The boss of the biggest Sicilian family east of the Los Angeles river was a handful of sticks wrapped around the middle with twine, no taller than five-two and starvation thin with hair that had more salt than pepper. She made her way to us with the surefootedness of a woman whose feet hadn’t bothered with pavement in a while. In her right hand she carried a twitching white rabbit by its hind legs and, in her left, a two-foot shaft of hard wood. As soon as I saw it, I took my jacket off and draped it over the back of a chair.

“Consigliere,” she called out. Even though we both spoke Italian, I could barely understand her; the Sicilian accent was as thick as tomato paste. “I expected you.”

“I’m here, but you have no consigliere.”

“There are no Italian lawyers to be had. Not for love or money.” She wiggled the rabbit back and forth. It squirmed a little, dropping its ears.

“American ones know the system well enough.” I rolled up my sleeves. This was not particularly messy work, but I still needed to be cautious, and I couldn’t avoid the work altogether. If I demurred, I’d lose the advantage of my lineage and culture.

“I won’t lower my standards.” She handed me the club. It was blacker on the business end and slicked brown and smooth on the grip side. “Americans are weak and mouthy. They don’t show respect, and they die with secrets on the way out of their mouths.”

She held the rabbit out over the wire-mesh table.

“They love life too much, Dona.” I tapped the back of the rabbit’s head, getting my aim right, favoring accuracy over strength. It was the only humane method, and if I hesitated for one breath, she’d notice. This, like everything, was a test.
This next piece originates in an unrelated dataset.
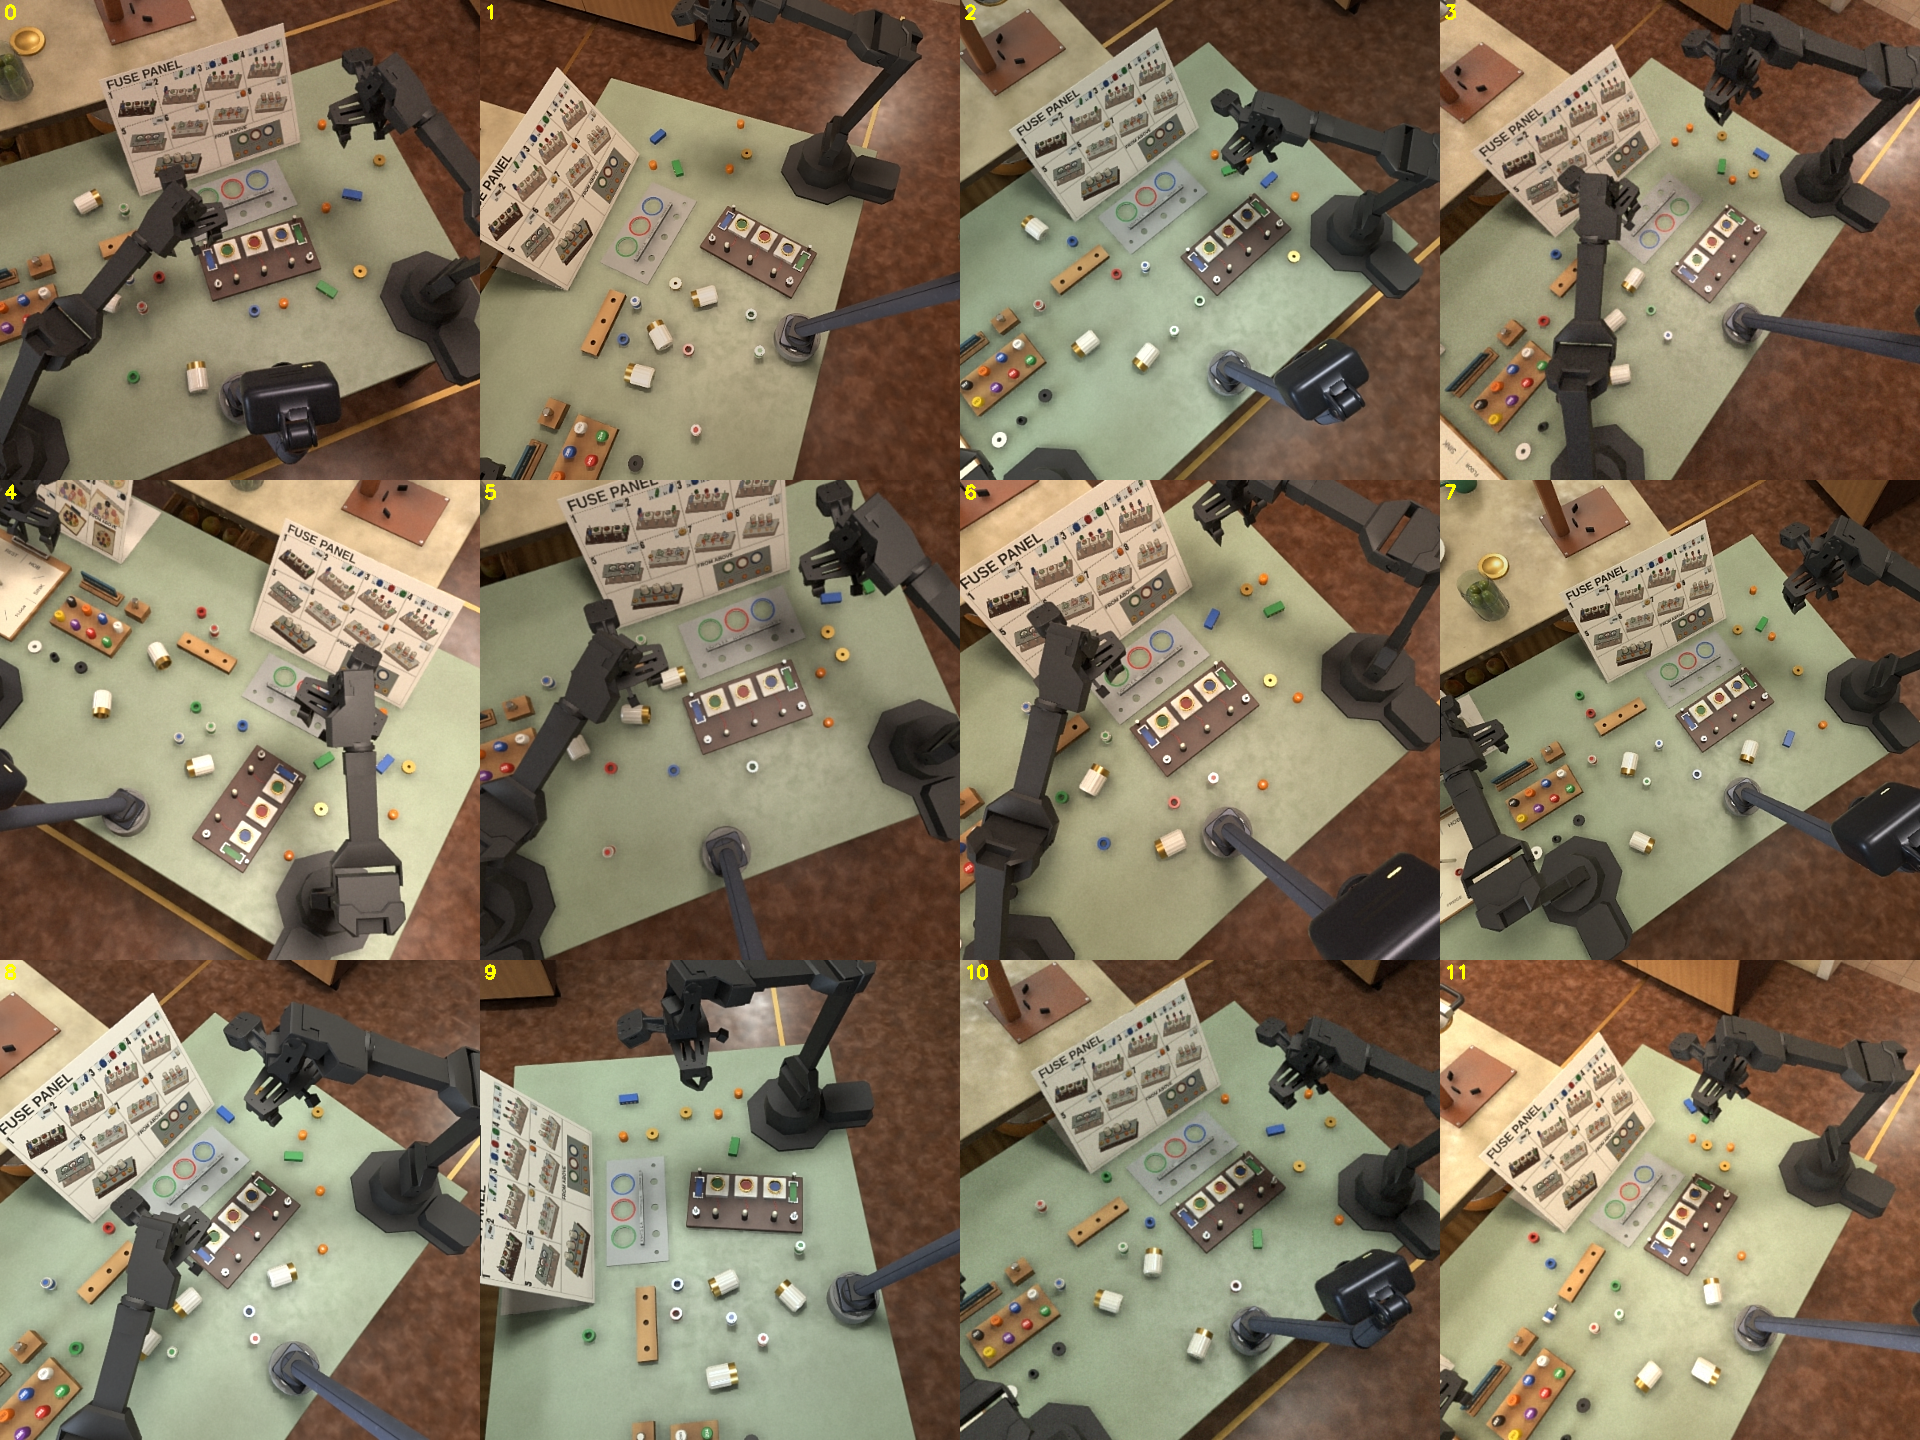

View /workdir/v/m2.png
“And you,” she said. “Do you like running your crew more than sitting by my side?”

“I do.” I brought the club to the back of the rabbit’s head, where the ears met the neck. The death was soundless, with only a hollow thud to alert the universe that it had happened.

“You were doing fine at it, too.” She held out the rabbit and let it bleed out of its nose and mouth onto the black gravel. “Until a couple of weeks ago.” She shook it a little, letting the last of the blood fall away.

“I had it under control.” I took the dead rabbit from her and held it over the grass by its heels as she twisted a valve on the side of the house and picked up a hose. “I admit I failed with Paulie. I didn’t expect him to turn on me.”

“That’s very grown-up of you. And that’s why you made a good consigliere. You know when you fuck up.” She hosed down the rabbit until its fur was matted and flat, and there was no blood on the surface. I turned it so she could get the back, letting the fouled water drip onto the gravel until it flowed clean. She shut off the hose, and I put the rabbit on the grate.

Back home, small animals peeked out of the ruined mountains to peck at the garbage and city families were so poor that a piece of meat didn’t get away just because it ran fast. Despite my father’s position, my mother had run the house as a single parent, and rabbit and raccoon were frequently on the menu.